Leave to file a bill of review for newly discovered evidence is not granted as a matter of right, but granting or refusing such leave rests in the sound discretion of the court to which the application is made. The newly discovered evidence upon which the court is asked to review and reverse the former decree must not be cumulative, and must be of an important and decisive character, if not conclusive. It must be such as would apparently have produced a different result had it been known and brought before the court. (Griggs v. Gear, 3 Gilm. 2; Walker v. Douglas, 89 Ill. 425.) The petition will not be granted except upon affidavit satisfying the court that the alleged new matter was not known to the petitioner, and could not have been discovered and produced or used by him by the exercise of reasonable diligence, before the entry of the decree sought to be reviewed. The newly discovered evidence must be distinctly stated and the affidavits of witnesses must be filed in support of the averment. (Schaefer v. Wunderle, 154 Ill. 577.) If the petitioner has been negligent in discovering and producing the evidence at the former hearing his negligence will bar any relief. He must show that the evidence was such that with the use of reasonable diligence he could not have known of it before the hearing, and the general rule is, that evidence which tends simply to impeach testimony given on the hearing will not be sufficient to sustain a bill of-review. (Boyden v. Seed, 55 Ill. 458.) When the petition is presented the court considers its statements, and the affidavits in support of it, and the record in the original case. The court then, upon looking at the whole case, exercises a sound judicial discretion, and unless such discretion has been abused the decision will not be disturbed. “The true rule would seem to be, that unless there has been an abuse of the fair, discretionary power with which the circuit court has been invested in the matter of such applications its decision should not be disturbed.” Schaefer v. Wunderle, supra; Stockley v. Stockley, 93 Mich. 307.

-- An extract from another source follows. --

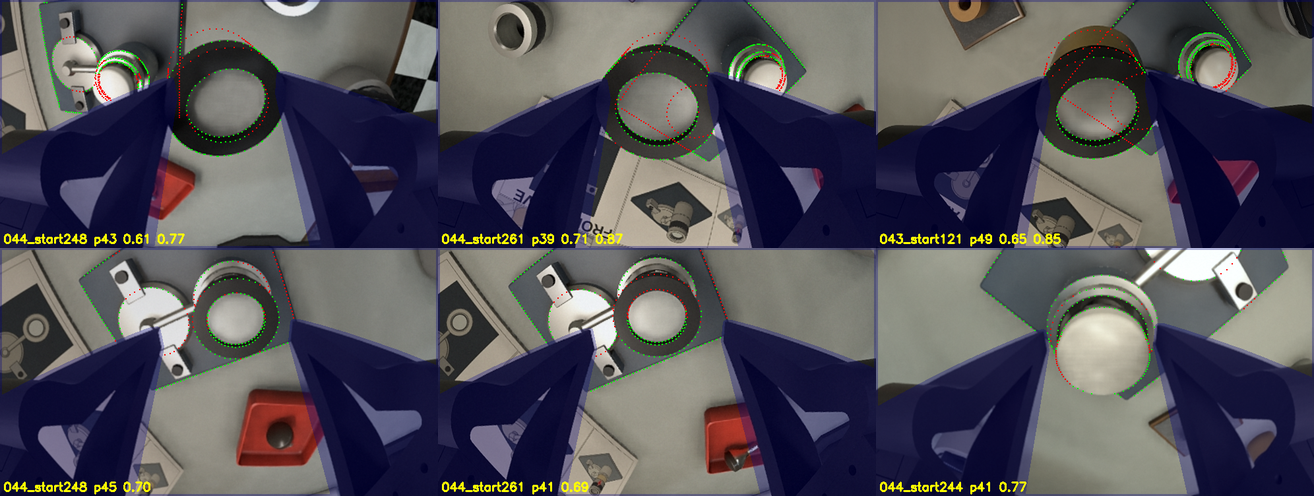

Petitioner met the charge of desertion contained in the original bill with a denial of his marriage to the complainant, and that was the controverted fact in the case. There is no new evidence offered on that subject! There is an affidavit of William T. Hall, a justice of the peace of Cook county, that complainánt testified in a suit before him that she was the wife of petitioner and was married by a marriage ceremony. She was examined on that subject at the hearing and did not deny that she had so testified, and her counsel admitted it. The justice of the peace lived in Chicago, where the hearing took place, and had agreed to come on a telephone message, but the fact that complainant had testified as claimed having been admitted, petitioner’s solicitor did not think it worth while to telephone. The birth of a child of the parties at Toronto was alleged in the bill and there was testimony of the fact. One of the grounds of the petition is the alleged newly discovered evidence that the child was born in June instead of July, 1886, and was registered under the name of Taylor. The supposed evidence does not comply with the above rule requiring an affidavit, but consists- merely of a telegram signed W. Stark and directed to W. A. Pinkerton, and, aside from its not being an affidavit, it is totally insufficient as a statement of any fact. If there was a registry of births in Toronto, petitioner does not show the slightest cause for not ascertaining" what it was and bringing it before the court in a proper form. On the hearing, complainant testified that petitioner gave her his photograph, and the petition alleges that the photog'raph was made at a later date and that it was taken from petitioner’s trunk at a hotel in Chicago. He testified in the same way. at the hearing, and the evidence was merely cumulative and neither important nor decisive in character. Again, there is an affidavit of Joseph P. Ullman that complainant was not introduced to him and his wife as petitioner’s wife, as complainant testified on the hearing. That evidence is cumulative, and it is not denied that Ullman wrote a letter to complainant, which was in evidence on the hearing, addressing her as petitioner’s wife and enclosing money at the request of petitioner. The evidence, if proel need, would be of little consequence in view of such fact.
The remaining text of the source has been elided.